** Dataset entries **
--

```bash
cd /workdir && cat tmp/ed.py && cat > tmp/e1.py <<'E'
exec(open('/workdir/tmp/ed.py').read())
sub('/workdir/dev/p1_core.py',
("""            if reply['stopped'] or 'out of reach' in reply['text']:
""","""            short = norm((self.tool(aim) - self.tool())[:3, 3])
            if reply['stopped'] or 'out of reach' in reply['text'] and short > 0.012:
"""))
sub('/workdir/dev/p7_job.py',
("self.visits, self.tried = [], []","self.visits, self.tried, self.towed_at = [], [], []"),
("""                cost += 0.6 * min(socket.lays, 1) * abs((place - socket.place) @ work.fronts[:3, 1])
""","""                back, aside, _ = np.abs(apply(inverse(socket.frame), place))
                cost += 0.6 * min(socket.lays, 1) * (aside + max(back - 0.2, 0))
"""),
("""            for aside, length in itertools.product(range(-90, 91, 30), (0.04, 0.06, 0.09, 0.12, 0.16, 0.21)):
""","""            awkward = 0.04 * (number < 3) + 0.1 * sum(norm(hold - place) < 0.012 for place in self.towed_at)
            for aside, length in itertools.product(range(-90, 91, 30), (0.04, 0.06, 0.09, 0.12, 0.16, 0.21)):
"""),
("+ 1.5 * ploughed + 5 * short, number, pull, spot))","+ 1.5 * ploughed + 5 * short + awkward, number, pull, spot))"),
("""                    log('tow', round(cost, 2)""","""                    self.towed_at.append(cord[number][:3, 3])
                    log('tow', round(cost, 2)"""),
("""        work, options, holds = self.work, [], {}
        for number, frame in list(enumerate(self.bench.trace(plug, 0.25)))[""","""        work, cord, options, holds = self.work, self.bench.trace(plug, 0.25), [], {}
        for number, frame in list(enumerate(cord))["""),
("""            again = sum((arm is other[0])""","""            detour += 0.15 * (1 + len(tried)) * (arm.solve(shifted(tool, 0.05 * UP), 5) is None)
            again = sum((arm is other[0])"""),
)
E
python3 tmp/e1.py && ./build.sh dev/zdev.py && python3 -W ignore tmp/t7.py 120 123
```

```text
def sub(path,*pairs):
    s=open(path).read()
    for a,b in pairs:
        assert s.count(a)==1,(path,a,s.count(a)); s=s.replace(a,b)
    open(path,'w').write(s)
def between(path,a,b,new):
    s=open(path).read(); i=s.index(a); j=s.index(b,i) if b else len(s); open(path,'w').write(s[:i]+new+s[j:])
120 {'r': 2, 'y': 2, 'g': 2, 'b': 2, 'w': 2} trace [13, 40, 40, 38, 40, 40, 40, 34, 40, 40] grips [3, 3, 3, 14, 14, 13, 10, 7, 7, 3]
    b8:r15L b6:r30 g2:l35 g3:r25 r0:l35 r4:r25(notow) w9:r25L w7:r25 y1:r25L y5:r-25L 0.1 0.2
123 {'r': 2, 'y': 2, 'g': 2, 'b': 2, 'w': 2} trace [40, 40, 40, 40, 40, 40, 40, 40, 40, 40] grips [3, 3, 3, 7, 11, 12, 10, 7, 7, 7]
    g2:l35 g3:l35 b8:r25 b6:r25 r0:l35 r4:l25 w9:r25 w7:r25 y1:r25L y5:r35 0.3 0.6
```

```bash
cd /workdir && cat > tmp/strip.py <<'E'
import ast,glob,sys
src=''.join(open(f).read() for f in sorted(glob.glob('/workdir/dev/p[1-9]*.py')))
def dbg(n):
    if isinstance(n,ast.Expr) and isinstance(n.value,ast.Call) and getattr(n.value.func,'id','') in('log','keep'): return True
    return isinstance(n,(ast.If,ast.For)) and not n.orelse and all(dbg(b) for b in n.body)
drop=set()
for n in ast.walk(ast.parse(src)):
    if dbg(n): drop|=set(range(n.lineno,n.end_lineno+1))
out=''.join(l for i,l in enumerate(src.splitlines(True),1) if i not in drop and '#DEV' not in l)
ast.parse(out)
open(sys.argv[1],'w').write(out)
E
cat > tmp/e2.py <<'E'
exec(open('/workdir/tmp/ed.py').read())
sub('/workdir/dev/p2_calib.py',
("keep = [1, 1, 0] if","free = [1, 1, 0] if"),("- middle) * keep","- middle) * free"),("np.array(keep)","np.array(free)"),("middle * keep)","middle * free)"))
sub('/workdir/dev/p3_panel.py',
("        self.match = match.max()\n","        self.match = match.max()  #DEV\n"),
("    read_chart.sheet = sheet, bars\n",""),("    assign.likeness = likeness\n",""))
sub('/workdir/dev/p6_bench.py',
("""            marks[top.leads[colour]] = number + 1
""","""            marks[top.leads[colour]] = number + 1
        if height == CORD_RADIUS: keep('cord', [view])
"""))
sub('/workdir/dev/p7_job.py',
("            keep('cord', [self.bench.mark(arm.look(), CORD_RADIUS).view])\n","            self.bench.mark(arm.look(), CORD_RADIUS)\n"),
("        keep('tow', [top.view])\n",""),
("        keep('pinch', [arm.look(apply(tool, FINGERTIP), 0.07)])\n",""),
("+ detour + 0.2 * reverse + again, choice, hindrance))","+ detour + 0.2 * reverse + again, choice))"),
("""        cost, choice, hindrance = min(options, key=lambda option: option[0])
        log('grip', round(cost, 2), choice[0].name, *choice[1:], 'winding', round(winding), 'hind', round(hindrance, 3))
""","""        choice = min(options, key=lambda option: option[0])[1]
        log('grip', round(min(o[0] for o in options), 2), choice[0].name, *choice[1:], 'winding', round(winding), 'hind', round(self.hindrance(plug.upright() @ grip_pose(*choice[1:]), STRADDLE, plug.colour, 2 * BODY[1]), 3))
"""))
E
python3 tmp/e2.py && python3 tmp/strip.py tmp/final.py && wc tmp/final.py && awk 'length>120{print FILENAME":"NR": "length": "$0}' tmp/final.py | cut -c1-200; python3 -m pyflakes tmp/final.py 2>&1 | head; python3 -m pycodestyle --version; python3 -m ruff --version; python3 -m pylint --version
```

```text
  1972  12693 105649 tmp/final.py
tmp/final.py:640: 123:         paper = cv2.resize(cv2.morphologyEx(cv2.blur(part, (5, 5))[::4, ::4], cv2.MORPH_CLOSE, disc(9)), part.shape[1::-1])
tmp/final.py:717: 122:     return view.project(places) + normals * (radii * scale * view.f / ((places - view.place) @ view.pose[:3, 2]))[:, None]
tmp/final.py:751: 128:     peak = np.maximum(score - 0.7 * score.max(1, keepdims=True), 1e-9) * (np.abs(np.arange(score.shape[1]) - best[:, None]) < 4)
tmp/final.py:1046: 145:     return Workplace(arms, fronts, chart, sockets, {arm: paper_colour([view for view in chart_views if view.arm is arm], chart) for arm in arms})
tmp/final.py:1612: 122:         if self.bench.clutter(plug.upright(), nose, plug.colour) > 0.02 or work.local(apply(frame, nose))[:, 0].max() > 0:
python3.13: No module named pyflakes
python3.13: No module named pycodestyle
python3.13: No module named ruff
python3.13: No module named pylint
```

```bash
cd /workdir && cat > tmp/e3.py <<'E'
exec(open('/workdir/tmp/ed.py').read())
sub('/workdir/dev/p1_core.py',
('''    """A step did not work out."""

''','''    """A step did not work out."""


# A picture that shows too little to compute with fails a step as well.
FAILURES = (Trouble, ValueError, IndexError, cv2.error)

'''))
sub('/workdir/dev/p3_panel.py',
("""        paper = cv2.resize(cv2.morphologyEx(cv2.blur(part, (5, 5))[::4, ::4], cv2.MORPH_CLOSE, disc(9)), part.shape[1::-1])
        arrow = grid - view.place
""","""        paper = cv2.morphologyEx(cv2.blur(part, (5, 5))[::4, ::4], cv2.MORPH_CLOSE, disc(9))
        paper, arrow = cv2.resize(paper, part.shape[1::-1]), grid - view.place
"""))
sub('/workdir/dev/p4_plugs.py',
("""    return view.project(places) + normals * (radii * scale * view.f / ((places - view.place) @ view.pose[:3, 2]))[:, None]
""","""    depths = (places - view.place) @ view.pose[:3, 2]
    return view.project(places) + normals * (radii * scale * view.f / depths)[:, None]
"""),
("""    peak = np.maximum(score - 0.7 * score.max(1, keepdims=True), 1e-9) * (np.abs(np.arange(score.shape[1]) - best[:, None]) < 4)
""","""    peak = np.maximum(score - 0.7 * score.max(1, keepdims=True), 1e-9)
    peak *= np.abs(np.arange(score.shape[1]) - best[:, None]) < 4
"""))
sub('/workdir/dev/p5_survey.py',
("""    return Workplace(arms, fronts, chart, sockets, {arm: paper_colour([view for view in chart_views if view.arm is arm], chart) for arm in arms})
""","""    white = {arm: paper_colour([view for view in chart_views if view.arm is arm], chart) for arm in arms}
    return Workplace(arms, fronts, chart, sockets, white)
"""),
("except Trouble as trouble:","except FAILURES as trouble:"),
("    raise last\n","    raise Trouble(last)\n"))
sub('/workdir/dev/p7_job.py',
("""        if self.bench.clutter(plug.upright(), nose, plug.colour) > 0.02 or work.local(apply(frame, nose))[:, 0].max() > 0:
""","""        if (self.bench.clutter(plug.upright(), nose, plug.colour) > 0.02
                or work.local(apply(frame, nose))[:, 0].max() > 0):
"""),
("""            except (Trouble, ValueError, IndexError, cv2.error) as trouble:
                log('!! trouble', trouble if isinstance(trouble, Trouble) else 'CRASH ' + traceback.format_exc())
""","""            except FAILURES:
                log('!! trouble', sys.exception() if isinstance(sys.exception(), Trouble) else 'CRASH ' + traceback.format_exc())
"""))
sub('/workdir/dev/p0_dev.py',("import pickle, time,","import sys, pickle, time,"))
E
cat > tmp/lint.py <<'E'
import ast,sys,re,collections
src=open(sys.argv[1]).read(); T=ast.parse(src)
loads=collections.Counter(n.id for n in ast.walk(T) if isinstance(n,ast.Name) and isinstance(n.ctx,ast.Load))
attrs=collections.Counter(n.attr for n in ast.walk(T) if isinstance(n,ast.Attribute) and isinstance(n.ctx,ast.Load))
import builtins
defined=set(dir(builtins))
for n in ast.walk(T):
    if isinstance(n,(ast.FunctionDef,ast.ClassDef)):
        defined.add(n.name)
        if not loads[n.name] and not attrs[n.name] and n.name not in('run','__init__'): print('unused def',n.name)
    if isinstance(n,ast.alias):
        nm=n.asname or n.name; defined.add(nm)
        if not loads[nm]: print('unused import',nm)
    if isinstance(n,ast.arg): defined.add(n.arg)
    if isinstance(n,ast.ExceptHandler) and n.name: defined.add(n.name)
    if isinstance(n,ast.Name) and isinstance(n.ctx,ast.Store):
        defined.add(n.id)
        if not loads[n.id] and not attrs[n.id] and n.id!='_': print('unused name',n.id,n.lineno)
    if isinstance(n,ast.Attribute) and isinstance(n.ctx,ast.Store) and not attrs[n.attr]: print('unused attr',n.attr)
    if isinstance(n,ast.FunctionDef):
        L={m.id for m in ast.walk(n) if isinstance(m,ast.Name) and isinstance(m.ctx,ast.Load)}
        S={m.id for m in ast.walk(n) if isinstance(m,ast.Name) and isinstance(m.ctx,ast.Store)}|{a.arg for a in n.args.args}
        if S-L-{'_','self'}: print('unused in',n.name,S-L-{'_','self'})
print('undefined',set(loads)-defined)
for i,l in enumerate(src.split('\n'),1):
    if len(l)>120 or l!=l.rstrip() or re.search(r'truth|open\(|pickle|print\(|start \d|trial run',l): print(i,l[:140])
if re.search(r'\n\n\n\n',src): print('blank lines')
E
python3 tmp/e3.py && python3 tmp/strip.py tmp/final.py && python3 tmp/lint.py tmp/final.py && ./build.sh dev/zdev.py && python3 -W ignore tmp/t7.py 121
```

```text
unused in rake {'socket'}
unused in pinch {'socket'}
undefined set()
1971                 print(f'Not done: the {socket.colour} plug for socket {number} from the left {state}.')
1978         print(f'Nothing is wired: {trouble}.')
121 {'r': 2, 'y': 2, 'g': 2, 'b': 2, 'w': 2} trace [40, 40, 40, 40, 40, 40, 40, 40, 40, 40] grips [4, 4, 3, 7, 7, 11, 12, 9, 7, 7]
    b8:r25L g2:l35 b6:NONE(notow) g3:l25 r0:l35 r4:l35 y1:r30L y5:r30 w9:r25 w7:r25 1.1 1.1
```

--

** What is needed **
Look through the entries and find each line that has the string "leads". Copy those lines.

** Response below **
("""            marks[top.leads[colour]] = number + 1
""","""            marks[top.leads[colour]] = number + 1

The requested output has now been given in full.